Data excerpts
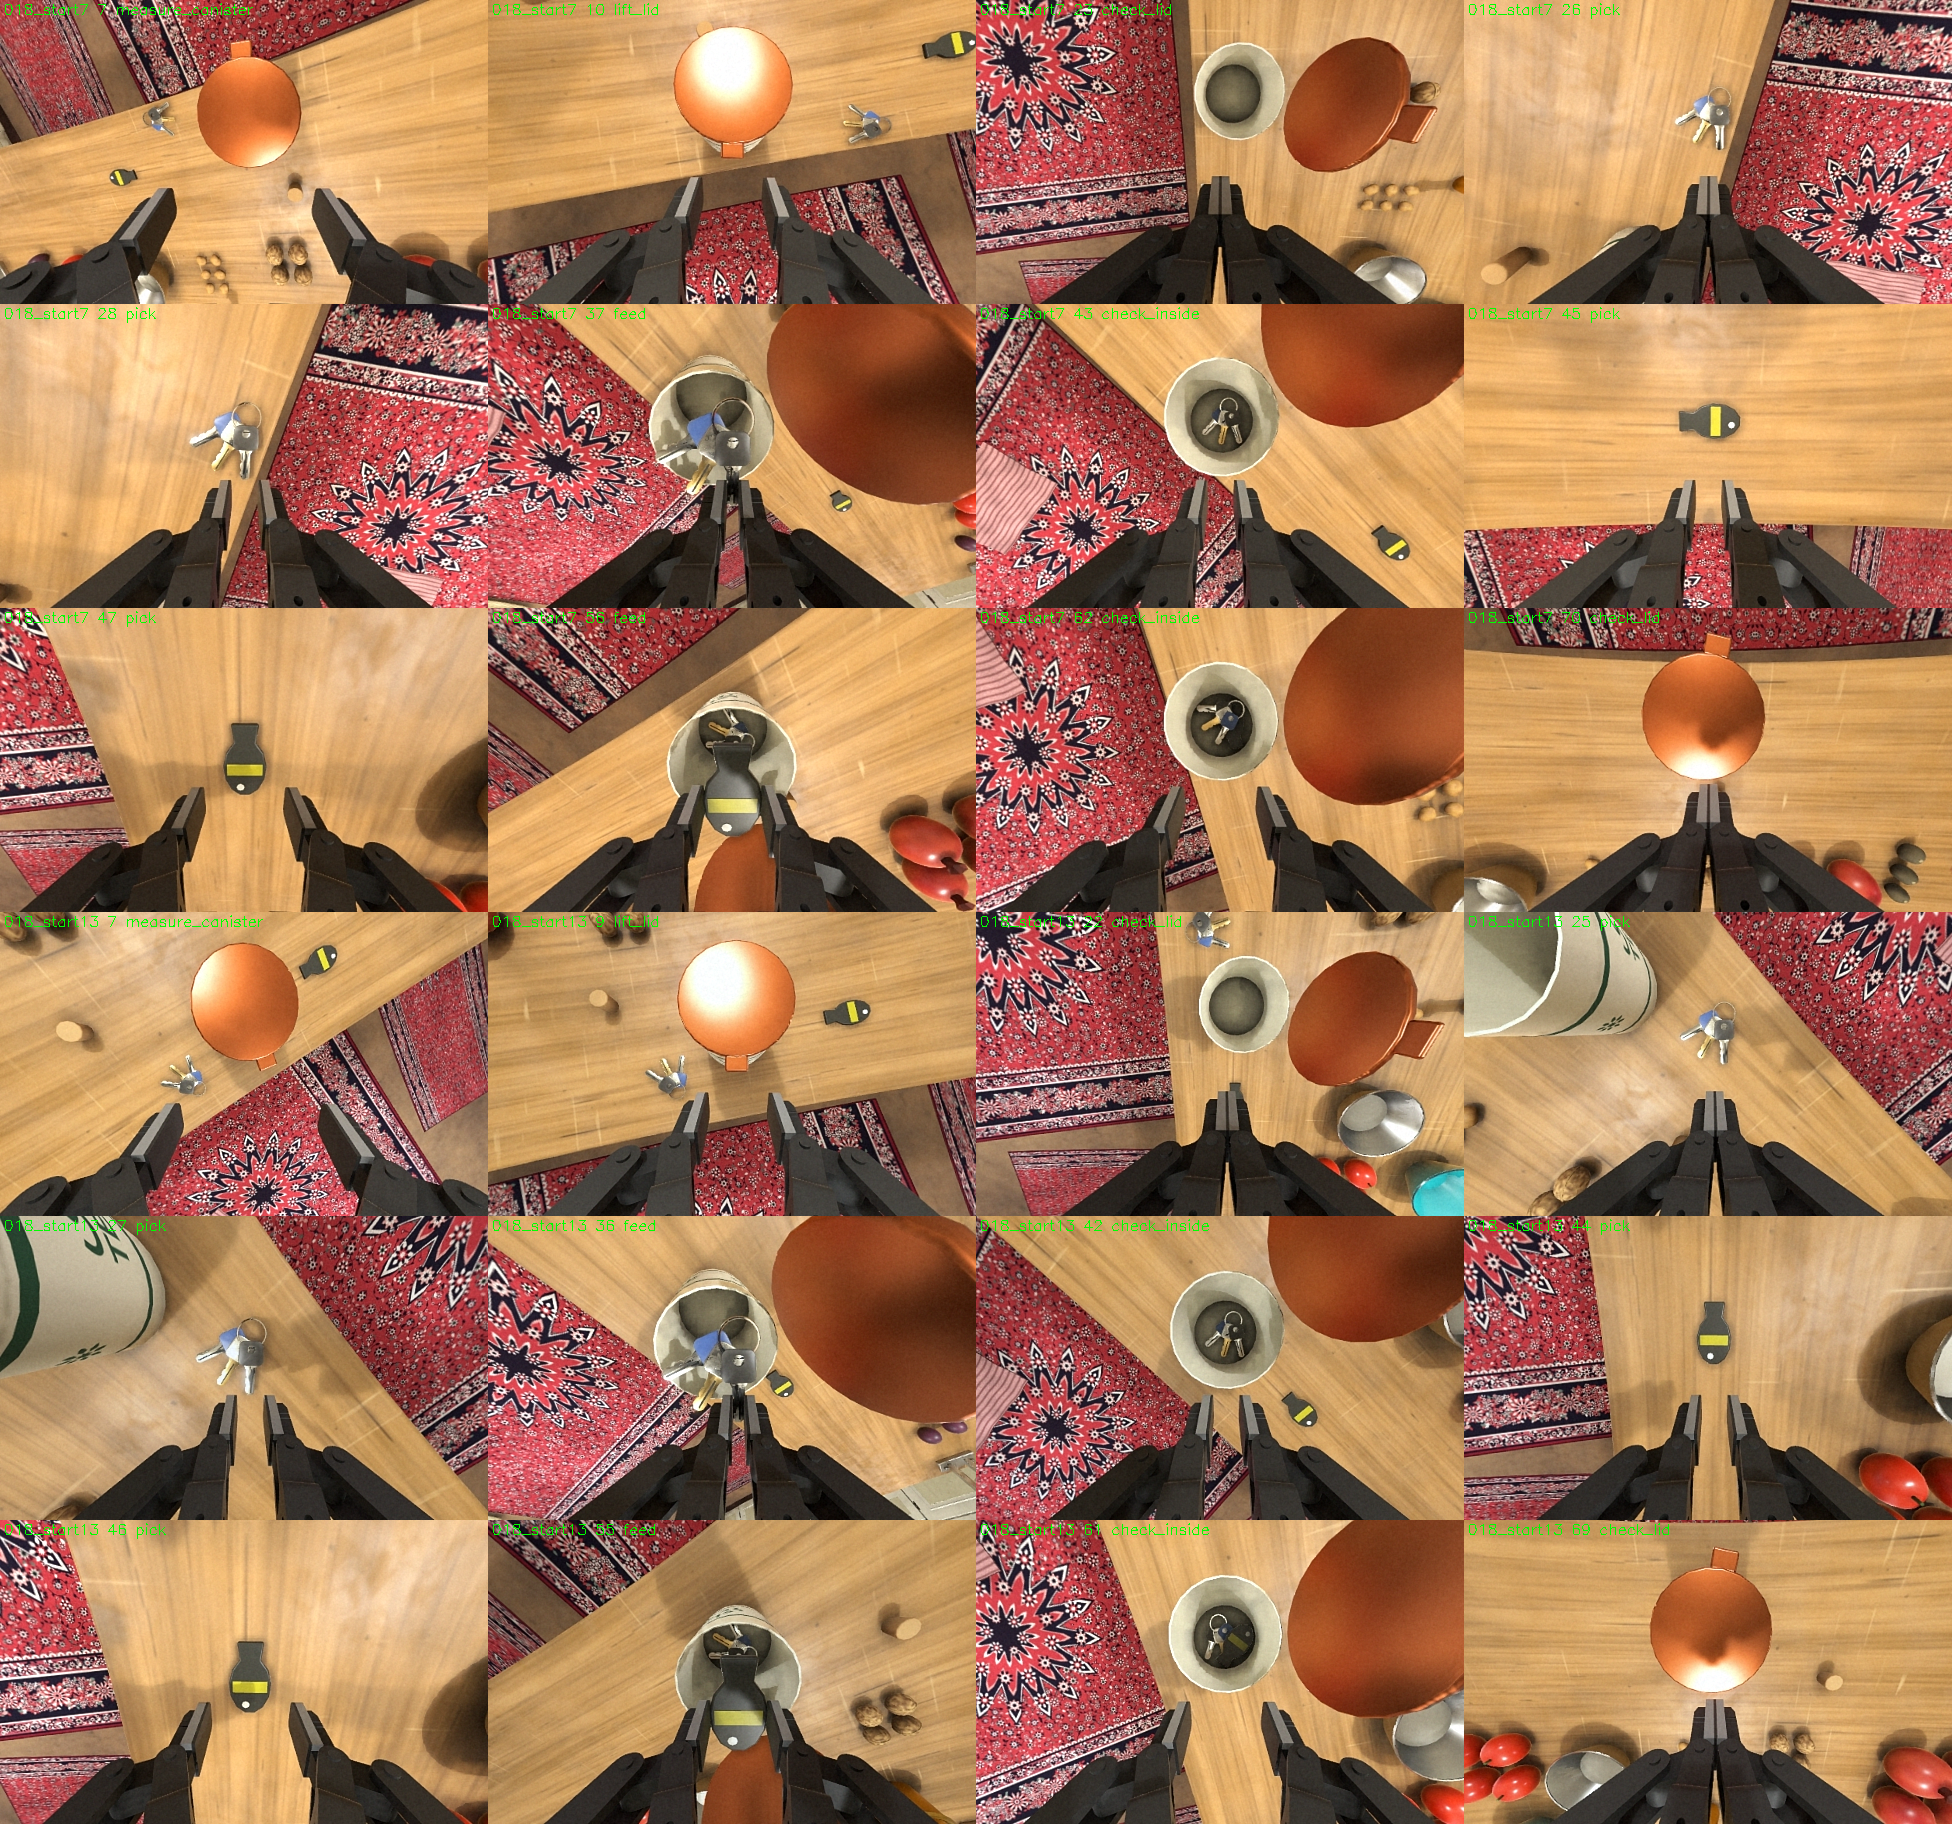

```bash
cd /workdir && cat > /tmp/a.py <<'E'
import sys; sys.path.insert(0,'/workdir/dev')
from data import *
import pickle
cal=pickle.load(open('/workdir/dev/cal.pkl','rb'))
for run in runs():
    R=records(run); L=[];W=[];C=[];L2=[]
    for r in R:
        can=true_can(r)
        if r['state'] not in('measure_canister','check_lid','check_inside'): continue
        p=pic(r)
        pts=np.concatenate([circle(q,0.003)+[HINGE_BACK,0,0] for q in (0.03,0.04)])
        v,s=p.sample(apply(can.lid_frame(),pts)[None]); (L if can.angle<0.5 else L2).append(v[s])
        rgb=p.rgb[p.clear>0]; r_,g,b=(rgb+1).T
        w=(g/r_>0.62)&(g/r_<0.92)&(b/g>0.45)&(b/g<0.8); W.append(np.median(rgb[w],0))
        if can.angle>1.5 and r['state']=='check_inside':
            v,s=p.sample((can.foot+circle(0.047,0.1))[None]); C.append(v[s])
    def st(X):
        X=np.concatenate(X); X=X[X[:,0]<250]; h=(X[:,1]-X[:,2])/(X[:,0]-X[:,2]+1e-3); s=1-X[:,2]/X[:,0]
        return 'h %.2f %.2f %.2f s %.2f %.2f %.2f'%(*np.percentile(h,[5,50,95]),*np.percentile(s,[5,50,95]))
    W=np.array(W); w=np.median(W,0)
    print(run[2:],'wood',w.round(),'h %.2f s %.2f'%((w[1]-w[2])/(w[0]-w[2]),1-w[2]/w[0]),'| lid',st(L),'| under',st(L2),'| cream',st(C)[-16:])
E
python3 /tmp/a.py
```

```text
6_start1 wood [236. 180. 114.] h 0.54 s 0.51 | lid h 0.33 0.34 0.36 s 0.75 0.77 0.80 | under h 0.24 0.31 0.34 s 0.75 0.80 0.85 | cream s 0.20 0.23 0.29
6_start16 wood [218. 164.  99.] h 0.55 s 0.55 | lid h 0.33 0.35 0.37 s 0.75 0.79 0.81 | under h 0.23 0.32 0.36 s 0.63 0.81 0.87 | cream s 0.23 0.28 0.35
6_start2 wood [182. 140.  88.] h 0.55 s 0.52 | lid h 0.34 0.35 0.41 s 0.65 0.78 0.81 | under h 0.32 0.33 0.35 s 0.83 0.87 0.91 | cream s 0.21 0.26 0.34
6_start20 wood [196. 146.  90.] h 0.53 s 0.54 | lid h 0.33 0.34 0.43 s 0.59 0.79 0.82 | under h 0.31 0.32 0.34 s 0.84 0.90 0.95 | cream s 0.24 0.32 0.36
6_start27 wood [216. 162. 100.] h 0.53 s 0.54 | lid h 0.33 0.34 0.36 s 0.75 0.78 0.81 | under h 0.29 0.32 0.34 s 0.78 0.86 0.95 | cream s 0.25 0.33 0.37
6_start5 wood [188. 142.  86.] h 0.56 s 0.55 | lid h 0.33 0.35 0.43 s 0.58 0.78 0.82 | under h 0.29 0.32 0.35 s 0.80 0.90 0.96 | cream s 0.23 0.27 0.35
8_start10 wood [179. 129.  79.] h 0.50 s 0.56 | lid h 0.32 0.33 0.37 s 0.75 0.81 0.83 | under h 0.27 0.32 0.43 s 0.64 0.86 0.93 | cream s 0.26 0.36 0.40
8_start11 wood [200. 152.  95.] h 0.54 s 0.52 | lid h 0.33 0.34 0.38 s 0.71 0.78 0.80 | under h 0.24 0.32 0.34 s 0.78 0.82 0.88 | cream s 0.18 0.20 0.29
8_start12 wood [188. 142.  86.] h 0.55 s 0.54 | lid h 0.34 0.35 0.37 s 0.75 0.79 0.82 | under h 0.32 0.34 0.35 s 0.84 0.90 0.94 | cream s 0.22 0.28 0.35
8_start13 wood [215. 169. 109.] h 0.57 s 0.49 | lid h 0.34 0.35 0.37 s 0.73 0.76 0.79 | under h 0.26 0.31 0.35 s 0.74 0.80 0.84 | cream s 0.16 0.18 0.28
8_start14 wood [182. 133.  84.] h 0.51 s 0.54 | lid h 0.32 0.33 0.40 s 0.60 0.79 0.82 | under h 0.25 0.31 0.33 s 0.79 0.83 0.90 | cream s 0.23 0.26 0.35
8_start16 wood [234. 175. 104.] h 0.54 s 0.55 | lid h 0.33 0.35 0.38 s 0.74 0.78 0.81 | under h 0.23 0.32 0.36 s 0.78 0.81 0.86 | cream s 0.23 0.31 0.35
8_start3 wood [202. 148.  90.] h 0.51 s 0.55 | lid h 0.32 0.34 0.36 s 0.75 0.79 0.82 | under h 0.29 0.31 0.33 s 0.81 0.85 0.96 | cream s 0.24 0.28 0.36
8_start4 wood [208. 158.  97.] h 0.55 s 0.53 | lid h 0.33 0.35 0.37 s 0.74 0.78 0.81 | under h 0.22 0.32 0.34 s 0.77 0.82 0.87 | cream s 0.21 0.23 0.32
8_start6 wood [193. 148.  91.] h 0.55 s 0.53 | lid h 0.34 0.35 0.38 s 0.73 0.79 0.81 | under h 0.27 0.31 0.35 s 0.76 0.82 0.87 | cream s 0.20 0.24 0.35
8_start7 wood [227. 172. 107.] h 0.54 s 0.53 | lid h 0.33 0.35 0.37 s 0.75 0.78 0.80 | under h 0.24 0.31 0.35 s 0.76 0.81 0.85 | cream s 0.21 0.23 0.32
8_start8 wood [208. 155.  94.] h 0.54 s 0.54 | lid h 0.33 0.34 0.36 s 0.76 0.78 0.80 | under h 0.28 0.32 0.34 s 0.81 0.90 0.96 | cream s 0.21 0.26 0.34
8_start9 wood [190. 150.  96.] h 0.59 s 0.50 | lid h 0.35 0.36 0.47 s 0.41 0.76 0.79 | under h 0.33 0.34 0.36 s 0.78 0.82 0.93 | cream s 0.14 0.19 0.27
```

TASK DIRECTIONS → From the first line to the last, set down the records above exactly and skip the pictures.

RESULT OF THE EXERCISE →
```bash
cd /workdir && cat > /tmp/a.py <<'E'
import sys; sys.path.insert(0,'/workdir/dev')
from data import *
import pickle
cal=pickle.load(open('/workdir/dev/cal.pkl','rb'))
for run in runs():
    R=records(run); L=[];W=[];C=[];L2=[]
    for r in R:
        can=true_can(r)
        if r['state'] not in('measure_canister','check_lid','check_inside'): continue
        p=pic(r)
        pts=np.concatenate([circle(q,0.003)+[HINGE_BACK,0,0] for q in (0.03,0.04)])
        v,s=p.sample(apply(can.lid_frame(),pts)[None]); (L if can.angle<0.5 else L2).append(v[s])
        rgb=p.rgb[p.clear>0]; r_,g,b=(rgb+1).T
        w=(g/r_>0.62)&(g/r_<0.92)&(b/g>0.45)&(b/g<0.8); W.append(np.median(rgb[w],0))
        if can.angle>1.5 and r['state']=='check_inside':
            v,s=p.sample((can.foot+circle(0.047,0.1))[None]); C.append(v[s])
    def st(X):
        X=np.concatenate(X); X=X[X[:,0]<250]; h=(X[:,1]-X[:,2])/(X[:,0]-X[:,2]+1e-3); s=1-X[:,2]/X[:,0]
        return 'h %.2f %.2f %.2f s %.2f %.2f %.2f'%(*np.percentile(h,[5,50,95]),*np.percentile(s,[5,50,95]))
    W=np.array(W); w=np.median(W,0)
    print(run[2:],'wood',w.round(),'h %.2f s %.2f'%((w[1]-w[2])/(w[0]-w[2]),1-w[2]/w[0]),'| lid',st(L),'| under',st(L2),'| cream',st(C)[-16:])
E
python3 /tmp/a.py
```

```text
6_start1 wood [236. 180. 114.] h 0.54 s 0.51 | lid h 0.33 0.34 0.36 s 0.75 0.77 0.80 | under h 0.24 0.31 0.34 s 0.75 0.80 0.85 | cream s 0.20 0.23 0.29
6_start16 wood [218. 164.  99.] h 0.55 s 0.55 | lid h 0.33 0.35 0.37 s 0.75 0.79 0.81 | under h 0.23 0.32 0.36 s 0.63 0.81 0.87 | cream s 0.23 0.28 0.35
6_start2 wood [182. 140.  88.] h 0.55 s 0.52 | lid h 0.34 0.35 0.41 s 0.65 0.78 0.81 | under h 0.32 0.33 0.35 s 0.83 0.87 0.91 | cream s 0.21 0.26 0.34
6_start20 wood [196. 146.  90.] h 0.53 s 0.54 | lid h 0.33 0.34 0.43 s 0.59 0.79 0.82 | under h 0.31 0.32 0.34 s 0.84 0.90 0.95 | cream s 0.24 0.32 0.36
6_start27 wood [216. 162. 100.] h 0.53 s 0.54 | lid h 0.33 0.34 0.36 s 0.75 0.78 0.81 | under h 0.29 0.32 0.34 s 0.78 0.86 0.95 | cream s 0.25 0.33 0.37
6_start5 wood [188. 142.  86.] h 0.56 s 0.55 | lid h 0.33 0.35 0.43 s 0.58 0.78 0.82 | under h 0.29 0.32 0.35 s 0.80 0.90 0.96 | cream s 0.23 0.27 0.35
8_start10 wood [179. 129.  79.] h 0.50 s 0.56 | lid h 0.32 0.33 0.37 s 0.75 0.81 0.83 | under h 0.27 0.32 0.43 s 0.64 0.86 0.93 | cream s 0.26 0.36 0.40
8_start11 wood [200. 152.  95.] h 0.54 s 0.52 | lid h 0.33 0.34 0.38 s 0.71 0.78 0.80 | under h 0.24 0.32 0.34 s 0.78 0.82 0.88 | cream s 0.18 0.20 0.29
8_start12 wood [188. 142.  86.] h 0.55 s 0.54 | lid h 0.34 0.35 0.37 s 0.75 0.79 0.82 | under h 0.32 0.34 0.35 s 0.84 0.90 0.94 | cream s 0.22 0.28 0.35
8_start13 wood [215. 169. 109.] h 0.57 s 0.49 | lid h 0.34 0.35 0.37 s 0.73 0.76 0.79 | under h 0.26 0.31 0.35 s 0.74 0.80 0.84 | cream s 0.16 0.18 0.28
8_start14 wood [182. 133.  84.] h 0.51 s 0.54 | lid h 0.32 0.33 0.40 s 0.60 0.79 0.82 | under h 0.25 0.31 0.33 s 0.79 0.83 0.90 | cream s 0.23 0.26 0.35
8_start16 wood [234. 175. 104.] h 0.54 s 0.55 | lid h 0.33 0.35 0.38 s 0.74 0.78 0.81 | under h 0.23 0.32 0.36 s 0.78 0.81 0.86 | cream s 0.23 0.31 0.35
8_start3 wood [202. 148.  90.] h 0.51 s 0.55 | lid h 0.32 0.34 0.36 s 0.75 0.79 0.82 | under h 0.29 0.31 0.33 s 0.81 0.85 0.96 | cream s 0.24 0.28 0.36
8_start4 wood [208. 158.  97.] h 0.55 s 0.53 | lid h 0.33 0.35 0.37 s 0.74 0.78 0.81 | under h 0.22 0.32 0.34 s 0.77 0.82 0.87 | cream s 0.21 0.23 0.32
8_start6 wood [193. 148.  91.] h 0.55 s 0.53 | lid h 0.34 0.35 0.38 s 0.73 0.79 0.81 | under h 0.27 0.31 0.35 s 0.76 0.82 0.87 | cream s 0.20 0.24 0.35
8_start7 wood [227. 172. 107.] h 0.54 s 0.53 | lid h 0.33 0.35 0.37 s 0.75 0.78 0.80 | under h 0.24 0.31 0.35 s 0.76 0.81 0.85 | cream s 0.21 0.23 0.32
8_start8 wood [208. 155.  94.] h 0.54 s 0.54 | lid h 0.33 0.34 0.36 s 0.76 0.78 0.80 | under h 0.28 0.32 0.34 s 0.81 0.90 0.96 | cream s 0.21 0.26 0.34
8_start9 wood [190. 150.  96.] h 0.59 s 0.50 | lid h 0.35 0.36 0.47 s 0.41 0.76 0.79 | under h 0.33 0.34 0.36 s 0.78 0.82 0.93 | cream s 0.14 0.19 0.27
```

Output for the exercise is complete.